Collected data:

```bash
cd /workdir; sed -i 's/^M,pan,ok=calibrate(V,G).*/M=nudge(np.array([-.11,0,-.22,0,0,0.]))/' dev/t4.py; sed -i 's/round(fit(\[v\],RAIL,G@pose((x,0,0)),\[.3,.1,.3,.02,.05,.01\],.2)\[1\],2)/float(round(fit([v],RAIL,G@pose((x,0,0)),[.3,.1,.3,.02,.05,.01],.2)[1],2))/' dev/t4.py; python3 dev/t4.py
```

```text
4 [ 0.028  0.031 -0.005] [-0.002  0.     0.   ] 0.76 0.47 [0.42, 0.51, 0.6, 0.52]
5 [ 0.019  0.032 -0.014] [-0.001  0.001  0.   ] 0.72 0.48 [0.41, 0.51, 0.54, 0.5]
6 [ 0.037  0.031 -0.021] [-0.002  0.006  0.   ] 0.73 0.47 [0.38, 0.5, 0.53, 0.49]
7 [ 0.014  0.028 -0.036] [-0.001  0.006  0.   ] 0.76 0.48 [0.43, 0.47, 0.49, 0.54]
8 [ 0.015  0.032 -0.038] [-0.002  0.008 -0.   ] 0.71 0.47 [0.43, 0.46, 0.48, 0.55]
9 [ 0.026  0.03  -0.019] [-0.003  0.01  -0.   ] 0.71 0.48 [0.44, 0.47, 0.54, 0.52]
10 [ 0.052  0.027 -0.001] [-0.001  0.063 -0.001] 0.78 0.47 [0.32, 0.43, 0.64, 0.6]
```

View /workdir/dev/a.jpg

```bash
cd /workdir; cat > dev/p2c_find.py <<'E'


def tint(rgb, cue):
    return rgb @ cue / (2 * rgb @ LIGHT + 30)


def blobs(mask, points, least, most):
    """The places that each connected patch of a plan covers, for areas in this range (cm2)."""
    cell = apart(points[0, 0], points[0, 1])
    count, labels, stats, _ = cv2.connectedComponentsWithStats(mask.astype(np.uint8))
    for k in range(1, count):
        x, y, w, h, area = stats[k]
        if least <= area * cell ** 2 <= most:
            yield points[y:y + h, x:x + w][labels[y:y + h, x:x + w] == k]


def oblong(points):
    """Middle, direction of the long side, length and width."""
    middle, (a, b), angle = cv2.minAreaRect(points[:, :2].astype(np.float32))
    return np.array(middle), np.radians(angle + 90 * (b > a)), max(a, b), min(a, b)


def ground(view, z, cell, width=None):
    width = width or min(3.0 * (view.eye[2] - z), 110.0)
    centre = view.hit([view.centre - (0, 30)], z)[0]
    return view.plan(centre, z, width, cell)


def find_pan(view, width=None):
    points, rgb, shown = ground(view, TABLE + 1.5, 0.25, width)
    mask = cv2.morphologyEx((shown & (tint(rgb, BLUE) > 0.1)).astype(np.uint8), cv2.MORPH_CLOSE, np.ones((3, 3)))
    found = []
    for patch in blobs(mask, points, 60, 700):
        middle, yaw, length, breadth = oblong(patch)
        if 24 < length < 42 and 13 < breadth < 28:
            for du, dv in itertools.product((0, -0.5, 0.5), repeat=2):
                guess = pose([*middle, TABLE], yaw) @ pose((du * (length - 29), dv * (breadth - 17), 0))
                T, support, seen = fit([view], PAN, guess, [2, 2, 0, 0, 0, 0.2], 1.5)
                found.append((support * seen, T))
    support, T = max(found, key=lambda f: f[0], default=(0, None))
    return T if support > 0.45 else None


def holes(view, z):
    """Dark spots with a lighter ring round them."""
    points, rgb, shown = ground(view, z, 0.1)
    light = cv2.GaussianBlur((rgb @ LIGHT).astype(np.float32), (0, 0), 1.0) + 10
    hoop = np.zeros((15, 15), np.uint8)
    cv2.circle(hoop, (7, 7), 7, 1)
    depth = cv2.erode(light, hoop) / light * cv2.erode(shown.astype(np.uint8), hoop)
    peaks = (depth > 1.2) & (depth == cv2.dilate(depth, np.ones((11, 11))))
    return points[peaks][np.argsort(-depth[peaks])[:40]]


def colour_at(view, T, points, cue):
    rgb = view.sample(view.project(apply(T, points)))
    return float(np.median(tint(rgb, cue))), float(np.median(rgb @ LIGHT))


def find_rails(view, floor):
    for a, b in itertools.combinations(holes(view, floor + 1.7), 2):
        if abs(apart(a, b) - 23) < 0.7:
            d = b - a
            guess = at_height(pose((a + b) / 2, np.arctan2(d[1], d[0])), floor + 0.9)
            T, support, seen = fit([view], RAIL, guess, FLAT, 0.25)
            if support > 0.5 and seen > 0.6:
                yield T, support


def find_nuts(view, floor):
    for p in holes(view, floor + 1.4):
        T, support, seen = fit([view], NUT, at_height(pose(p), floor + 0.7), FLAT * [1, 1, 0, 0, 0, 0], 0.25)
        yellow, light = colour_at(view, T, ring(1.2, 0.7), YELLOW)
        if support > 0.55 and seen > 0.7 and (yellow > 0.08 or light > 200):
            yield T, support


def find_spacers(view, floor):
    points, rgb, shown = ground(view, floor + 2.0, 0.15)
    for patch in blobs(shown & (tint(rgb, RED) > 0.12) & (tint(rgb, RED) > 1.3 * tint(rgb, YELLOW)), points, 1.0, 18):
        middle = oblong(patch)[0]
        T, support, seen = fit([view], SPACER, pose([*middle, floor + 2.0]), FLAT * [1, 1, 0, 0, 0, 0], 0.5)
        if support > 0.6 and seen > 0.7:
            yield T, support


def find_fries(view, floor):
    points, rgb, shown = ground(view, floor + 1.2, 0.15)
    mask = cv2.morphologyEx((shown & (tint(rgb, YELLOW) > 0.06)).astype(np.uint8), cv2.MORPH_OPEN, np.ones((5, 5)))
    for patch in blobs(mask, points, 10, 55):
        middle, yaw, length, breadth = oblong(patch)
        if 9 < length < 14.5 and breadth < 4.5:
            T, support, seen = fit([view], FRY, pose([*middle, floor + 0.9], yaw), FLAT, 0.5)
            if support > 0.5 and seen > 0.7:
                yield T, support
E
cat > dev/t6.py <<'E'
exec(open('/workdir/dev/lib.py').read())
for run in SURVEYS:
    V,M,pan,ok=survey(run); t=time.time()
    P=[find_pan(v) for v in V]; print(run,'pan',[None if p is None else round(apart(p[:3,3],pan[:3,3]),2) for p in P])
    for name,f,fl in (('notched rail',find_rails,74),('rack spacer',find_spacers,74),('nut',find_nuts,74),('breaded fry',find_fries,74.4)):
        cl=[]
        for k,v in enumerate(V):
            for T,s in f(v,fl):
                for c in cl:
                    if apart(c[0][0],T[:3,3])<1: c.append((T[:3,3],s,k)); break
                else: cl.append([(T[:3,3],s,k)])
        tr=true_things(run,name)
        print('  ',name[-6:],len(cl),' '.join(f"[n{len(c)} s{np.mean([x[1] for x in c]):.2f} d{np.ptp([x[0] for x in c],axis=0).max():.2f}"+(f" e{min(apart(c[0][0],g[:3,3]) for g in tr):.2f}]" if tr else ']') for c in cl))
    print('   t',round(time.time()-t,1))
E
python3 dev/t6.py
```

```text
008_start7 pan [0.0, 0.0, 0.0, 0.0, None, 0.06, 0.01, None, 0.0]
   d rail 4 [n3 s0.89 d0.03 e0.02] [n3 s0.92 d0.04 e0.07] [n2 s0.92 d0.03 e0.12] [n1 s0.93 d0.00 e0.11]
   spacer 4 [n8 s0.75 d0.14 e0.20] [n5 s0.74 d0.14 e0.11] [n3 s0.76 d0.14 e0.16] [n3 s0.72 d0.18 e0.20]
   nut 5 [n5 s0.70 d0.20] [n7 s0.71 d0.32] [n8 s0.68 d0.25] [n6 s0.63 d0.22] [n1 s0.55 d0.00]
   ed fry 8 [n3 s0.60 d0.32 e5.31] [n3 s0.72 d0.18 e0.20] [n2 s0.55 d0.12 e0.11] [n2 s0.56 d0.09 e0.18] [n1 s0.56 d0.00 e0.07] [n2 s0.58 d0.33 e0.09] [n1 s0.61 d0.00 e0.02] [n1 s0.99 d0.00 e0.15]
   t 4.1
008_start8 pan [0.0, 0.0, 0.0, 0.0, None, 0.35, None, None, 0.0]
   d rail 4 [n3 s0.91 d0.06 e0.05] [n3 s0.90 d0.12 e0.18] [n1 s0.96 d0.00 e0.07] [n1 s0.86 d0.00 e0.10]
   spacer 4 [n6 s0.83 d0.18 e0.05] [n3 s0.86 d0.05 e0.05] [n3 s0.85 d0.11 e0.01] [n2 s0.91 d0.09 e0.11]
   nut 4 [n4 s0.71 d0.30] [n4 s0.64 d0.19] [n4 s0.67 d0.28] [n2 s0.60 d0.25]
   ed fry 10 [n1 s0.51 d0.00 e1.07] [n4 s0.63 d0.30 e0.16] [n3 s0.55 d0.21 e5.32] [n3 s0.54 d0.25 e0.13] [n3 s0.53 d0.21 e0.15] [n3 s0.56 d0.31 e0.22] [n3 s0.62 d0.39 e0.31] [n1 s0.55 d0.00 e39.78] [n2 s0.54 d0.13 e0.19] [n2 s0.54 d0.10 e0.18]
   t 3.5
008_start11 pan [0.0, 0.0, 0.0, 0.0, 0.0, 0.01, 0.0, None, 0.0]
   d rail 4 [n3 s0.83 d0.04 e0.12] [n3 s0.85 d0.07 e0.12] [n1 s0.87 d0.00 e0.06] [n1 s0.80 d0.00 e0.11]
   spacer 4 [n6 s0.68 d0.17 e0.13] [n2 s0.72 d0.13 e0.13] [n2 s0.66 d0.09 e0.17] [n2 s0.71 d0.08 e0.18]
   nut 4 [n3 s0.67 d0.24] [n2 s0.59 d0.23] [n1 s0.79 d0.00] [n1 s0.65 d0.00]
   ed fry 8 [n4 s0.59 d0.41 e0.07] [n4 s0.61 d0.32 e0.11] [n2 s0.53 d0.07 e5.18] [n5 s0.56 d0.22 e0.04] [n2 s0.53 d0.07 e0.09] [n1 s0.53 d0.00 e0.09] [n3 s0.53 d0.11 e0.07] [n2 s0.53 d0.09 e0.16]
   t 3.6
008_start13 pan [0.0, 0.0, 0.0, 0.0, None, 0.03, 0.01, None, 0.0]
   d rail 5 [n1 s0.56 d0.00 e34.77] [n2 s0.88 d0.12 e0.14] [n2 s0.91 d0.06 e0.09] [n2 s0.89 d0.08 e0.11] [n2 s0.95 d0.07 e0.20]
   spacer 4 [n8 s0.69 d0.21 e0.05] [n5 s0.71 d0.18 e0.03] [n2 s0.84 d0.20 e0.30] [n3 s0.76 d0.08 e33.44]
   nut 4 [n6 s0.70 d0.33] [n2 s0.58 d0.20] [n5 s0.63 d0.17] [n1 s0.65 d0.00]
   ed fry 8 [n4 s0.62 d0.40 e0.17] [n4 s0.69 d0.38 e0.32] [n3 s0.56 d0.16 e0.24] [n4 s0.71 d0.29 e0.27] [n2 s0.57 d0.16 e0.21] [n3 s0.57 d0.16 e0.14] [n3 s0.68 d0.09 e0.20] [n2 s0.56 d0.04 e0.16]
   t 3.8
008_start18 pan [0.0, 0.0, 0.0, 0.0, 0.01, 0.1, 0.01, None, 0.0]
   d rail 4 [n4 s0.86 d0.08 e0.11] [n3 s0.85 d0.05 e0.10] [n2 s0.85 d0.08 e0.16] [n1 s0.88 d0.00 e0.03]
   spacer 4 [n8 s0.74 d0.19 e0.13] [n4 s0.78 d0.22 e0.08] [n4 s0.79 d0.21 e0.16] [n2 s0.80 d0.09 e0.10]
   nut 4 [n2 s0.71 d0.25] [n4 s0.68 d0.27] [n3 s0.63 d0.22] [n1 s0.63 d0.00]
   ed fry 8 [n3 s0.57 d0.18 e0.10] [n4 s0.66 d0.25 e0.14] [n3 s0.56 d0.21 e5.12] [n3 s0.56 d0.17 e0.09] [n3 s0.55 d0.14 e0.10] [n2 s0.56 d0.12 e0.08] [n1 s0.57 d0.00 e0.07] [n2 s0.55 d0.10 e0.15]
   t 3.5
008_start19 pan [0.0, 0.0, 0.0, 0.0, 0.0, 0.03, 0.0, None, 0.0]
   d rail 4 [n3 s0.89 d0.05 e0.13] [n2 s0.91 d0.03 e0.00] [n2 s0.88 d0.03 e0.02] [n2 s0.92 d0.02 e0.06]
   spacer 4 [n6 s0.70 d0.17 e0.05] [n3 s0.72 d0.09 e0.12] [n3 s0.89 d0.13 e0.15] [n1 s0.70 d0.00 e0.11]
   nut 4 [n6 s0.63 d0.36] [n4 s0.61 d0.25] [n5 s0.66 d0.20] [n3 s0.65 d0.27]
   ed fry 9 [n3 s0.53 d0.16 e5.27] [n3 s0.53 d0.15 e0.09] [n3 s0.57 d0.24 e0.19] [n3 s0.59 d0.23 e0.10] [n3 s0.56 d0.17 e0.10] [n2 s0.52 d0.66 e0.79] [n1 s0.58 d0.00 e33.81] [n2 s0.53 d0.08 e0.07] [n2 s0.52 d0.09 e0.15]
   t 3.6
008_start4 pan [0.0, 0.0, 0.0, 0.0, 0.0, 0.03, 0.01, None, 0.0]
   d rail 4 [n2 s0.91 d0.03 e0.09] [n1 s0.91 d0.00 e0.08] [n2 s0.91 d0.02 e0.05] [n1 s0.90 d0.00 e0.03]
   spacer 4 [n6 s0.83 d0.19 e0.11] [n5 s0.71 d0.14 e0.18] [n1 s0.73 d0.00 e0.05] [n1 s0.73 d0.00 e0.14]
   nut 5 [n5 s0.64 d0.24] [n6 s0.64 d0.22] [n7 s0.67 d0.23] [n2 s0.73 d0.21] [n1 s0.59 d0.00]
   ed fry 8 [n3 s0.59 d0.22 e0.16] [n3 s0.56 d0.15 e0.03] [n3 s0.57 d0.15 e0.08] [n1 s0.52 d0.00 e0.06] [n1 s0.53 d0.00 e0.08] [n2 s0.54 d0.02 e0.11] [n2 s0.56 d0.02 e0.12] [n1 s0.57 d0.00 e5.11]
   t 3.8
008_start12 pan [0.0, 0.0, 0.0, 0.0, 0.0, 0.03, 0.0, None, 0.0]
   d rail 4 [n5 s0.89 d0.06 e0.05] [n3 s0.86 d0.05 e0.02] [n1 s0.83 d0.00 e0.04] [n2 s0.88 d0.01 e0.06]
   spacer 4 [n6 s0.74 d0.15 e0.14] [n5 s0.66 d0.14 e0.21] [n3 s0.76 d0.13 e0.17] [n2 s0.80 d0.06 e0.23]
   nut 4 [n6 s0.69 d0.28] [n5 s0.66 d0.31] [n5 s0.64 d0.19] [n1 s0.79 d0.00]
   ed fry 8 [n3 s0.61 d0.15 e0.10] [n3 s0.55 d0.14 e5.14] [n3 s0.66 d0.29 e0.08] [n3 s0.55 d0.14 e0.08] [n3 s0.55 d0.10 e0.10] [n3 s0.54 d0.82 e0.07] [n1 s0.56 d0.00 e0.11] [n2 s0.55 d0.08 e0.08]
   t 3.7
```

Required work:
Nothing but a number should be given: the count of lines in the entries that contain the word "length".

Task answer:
6